He doesn’t have the ace.

Daniel held four eights, and had backed that fact with large stacks of money.

Mortimer thought he was bluffing. He’d been trying to convince Daniel that he’d drawn the straight, that he’d been given an ace from the young woman who dealt the cards at the head of the table.

The other gentlemen in the St. James’s gaming hell called the Nines had already folded in Mortimer’s favorite game of poker. They and the rest of the hell now lingered to see the battle of wits between twenty-four-year-old Daniel Mackenzie and Fenton Mortimer, ten years older than Daniel and a hardened gambler. So much cigar smoke hung in the air that any consumptive who’d dared walk in the door would have fallen dead on the spot.

The game of choice at this hell was whist, but Mortimer had recently introduced the American game of poker, which he’d learned during a yearlong stint in that country. Mortimer was very good at it, quickly relieving young Mayfair aristos of thousands of pounds. And still they came to him, eager to learn the game and try to beat him.

Ten gentlemen had started this round, dropping out one by one until only Daniel and Mortimer remained.

Daniel kept his cards facedown on the table so the nosy club fodder couldn’t telegraph his hand to Mortimer.
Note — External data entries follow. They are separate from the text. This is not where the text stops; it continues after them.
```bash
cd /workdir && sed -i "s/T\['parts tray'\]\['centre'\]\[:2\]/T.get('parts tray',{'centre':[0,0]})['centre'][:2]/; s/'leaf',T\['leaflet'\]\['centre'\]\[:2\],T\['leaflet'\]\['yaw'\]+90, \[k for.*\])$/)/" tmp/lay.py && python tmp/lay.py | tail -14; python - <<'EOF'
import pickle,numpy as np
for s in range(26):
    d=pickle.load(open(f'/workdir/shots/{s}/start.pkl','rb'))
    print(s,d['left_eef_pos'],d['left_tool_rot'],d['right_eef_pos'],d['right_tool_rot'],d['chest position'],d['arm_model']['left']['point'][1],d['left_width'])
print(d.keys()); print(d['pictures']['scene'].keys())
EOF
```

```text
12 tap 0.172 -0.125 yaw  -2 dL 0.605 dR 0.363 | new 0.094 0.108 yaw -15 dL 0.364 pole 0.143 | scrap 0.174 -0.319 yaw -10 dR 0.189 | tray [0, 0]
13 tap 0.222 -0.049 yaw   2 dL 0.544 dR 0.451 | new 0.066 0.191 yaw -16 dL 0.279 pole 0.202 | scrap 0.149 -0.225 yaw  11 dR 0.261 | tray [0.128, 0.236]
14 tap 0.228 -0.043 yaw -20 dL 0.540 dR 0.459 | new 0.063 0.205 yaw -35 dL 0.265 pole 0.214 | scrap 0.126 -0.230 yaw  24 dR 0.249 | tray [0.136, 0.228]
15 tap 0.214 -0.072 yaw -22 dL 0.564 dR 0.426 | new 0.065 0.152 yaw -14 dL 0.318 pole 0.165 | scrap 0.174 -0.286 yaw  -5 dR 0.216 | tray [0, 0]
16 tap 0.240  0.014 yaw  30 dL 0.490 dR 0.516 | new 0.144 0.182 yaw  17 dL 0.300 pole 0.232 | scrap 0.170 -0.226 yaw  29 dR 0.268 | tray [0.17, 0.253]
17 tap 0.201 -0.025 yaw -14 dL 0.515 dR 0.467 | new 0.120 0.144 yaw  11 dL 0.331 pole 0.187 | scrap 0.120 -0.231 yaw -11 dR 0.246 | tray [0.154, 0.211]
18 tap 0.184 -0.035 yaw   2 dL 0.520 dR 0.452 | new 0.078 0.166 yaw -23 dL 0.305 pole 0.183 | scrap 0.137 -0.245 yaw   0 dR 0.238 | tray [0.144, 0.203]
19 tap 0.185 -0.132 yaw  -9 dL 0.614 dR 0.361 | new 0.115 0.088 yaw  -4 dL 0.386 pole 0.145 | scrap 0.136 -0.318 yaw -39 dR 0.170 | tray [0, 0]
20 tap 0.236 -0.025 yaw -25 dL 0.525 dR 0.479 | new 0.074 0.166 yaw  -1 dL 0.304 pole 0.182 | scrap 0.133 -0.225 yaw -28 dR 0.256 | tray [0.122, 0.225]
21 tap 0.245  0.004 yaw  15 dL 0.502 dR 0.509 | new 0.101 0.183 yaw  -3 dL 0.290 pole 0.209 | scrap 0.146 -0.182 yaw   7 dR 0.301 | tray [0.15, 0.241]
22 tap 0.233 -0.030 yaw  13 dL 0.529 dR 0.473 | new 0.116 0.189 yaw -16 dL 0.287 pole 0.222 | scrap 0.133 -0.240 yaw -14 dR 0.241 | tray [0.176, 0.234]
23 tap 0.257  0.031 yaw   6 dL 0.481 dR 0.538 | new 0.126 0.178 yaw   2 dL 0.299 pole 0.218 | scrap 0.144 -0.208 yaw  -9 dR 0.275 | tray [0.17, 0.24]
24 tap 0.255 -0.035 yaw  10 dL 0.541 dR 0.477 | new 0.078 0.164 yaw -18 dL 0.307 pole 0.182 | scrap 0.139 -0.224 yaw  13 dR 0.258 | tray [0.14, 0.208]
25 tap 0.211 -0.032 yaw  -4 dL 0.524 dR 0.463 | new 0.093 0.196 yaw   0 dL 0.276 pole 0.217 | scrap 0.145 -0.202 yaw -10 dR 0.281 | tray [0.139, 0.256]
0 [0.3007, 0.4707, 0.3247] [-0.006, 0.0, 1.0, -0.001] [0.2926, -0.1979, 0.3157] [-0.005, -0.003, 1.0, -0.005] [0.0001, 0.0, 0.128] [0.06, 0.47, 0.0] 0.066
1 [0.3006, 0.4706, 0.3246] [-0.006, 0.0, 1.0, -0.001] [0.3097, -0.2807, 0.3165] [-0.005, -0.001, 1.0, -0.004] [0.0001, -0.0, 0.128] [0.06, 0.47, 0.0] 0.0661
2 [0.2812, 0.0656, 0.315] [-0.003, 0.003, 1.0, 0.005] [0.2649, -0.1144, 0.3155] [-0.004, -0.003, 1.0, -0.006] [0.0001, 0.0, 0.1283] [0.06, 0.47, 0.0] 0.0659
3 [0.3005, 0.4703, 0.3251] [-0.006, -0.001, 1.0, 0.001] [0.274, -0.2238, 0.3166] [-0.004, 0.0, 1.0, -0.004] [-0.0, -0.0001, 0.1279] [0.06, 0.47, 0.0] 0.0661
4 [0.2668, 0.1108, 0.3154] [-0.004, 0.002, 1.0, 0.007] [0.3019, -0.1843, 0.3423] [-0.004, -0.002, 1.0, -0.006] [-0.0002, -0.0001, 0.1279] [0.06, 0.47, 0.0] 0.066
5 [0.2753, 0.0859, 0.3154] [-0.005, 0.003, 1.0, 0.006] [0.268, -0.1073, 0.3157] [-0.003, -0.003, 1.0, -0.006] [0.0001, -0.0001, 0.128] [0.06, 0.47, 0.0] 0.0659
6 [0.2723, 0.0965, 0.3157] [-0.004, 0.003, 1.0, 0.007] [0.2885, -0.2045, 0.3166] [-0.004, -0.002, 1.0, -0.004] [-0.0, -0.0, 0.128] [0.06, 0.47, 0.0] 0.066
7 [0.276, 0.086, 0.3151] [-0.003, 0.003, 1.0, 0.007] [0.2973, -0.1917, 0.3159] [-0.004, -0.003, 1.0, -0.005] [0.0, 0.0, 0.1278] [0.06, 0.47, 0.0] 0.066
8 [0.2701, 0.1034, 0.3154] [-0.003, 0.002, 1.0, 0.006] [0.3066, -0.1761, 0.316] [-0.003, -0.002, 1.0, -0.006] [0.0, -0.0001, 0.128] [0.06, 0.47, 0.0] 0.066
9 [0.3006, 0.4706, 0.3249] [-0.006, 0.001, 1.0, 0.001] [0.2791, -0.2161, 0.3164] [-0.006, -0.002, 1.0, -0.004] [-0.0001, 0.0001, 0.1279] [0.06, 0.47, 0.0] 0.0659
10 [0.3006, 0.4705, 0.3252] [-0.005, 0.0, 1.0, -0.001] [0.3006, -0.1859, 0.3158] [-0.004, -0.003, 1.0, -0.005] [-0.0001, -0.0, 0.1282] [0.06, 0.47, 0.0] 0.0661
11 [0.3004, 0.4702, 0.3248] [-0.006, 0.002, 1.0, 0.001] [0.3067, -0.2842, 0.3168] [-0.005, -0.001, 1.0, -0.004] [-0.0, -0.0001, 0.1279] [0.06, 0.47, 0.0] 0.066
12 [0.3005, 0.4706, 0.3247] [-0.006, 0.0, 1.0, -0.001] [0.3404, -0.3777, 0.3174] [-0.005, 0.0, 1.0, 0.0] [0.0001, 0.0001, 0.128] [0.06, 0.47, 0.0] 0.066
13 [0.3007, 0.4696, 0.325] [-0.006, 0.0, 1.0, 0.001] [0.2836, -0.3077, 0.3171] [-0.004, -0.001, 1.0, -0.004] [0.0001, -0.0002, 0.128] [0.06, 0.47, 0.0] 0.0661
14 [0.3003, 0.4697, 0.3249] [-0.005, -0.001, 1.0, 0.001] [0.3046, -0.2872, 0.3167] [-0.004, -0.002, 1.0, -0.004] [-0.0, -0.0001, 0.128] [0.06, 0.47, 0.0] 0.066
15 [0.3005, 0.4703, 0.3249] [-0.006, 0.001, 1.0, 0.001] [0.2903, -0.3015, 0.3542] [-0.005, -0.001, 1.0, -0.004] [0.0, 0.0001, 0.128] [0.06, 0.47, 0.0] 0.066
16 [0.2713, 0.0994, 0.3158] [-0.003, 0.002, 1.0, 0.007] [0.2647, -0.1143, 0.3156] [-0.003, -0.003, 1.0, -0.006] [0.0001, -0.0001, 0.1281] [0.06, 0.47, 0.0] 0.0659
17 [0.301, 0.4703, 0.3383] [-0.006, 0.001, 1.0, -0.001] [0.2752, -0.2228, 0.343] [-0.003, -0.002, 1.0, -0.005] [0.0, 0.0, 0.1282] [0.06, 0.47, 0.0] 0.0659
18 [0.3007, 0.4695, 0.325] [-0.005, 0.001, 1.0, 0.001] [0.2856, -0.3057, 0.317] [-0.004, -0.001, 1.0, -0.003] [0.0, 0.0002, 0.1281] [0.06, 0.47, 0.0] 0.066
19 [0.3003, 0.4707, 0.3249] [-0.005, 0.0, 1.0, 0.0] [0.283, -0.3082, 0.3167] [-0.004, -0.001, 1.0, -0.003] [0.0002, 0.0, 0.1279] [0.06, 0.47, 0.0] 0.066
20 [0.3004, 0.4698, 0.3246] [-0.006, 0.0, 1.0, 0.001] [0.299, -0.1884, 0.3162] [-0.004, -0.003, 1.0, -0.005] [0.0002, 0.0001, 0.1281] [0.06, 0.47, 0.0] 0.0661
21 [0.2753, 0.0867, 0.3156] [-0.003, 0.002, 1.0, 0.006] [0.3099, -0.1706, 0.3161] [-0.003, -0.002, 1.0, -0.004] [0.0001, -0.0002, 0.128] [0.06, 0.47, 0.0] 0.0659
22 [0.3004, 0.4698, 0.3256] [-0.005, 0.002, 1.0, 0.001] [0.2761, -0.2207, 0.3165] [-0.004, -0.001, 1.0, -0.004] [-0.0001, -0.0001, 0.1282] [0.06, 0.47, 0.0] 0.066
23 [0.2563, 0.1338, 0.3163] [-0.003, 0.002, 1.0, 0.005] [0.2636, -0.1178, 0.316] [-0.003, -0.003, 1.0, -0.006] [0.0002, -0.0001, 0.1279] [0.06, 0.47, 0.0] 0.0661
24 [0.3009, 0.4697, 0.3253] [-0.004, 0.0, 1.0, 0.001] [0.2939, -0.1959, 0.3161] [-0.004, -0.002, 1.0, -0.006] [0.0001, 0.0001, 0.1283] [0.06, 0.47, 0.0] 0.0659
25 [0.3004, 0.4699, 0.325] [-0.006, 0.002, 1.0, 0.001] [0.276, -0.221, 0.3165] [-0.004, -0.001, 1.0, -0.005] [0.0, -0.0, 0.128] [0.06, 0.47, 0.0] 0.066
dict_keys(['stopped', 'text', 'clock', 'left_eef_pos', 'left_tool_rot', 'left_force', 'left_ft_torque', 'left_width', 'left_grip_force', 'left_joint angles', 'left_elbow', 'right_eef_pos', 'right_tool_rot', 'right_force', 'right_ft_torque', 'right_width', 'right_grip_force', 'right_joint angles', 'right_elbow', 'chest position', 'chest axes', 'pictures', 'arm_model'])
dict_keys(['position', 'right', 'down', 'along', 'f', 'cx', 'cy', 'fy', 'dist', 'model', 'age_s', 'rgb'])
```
He gathered up more of his paper bills and dropped them in front of his cards. “See you, and raise two hundred.”

Mortimer went slightly green but slid his money opposite Daniel’s, his fingers shaking a little. Daniel picked up another pile of notes and laid them on the already substantial stack.

“Raise you again,” Daniel said. “Can you cover?”

“I can.” Mortimer didn’t dig out any more notes or coin, but he obviously hoped he wouldn’t have to.

“Sure about that?”

Mortimer’s eyes narrowed. “What do you take me for? I can cover the bet. If you’d like to question my honor in a private room, I will be happy to answer.”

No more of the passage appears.